Court Opinion

ID: 8186746
Source: CourtListenerOpinion
Date Created: 2022-09-09 23:09:17.844543+00
Date Added: 2024-06-11T16:40:26.738741
License: Public Domain

Dodge, J.
1. The court below obviously erred in taking the case from the jury by directing a verdict for the plaintiff. The written receipt, at its least effect, was a clear, definite, and solemn admission by its maker that the amount of the debt had been paid. While it is undoubted law that a mere receipt is possible of explanation, or even of denial, by parol, it yet stands as a declaration against interest most unlikely to be made unless true, and not to be lightly brushed aside. 2 Jones, Ev. § 503; Fuller v.
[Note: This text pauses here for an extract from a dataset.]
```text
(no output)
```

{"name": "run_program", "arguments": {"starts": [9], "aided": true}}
Crittenden, 9 Conn. 401. It stood so in this case, and, although several witnesses testified to the contrary in their own interest, the jury, as in*23telligent men, might well have believed that plaintiff’s written declaration, given while both parties were alive, and allowed to be retained by the alleged debtor, was rather to be believed than the self-profiting testimony of those witnesses who had preserved silence for years and until death had closed the only mouth which could speak against them. The question should have been submitted to them. Lewis v. Prien, 98 Wis. 87, 89; Thompson v. Brennan, 104 Wis. 564, 568. For this error there must be reversal and new trial, in view of which other questions likely to arise thereon must be decided.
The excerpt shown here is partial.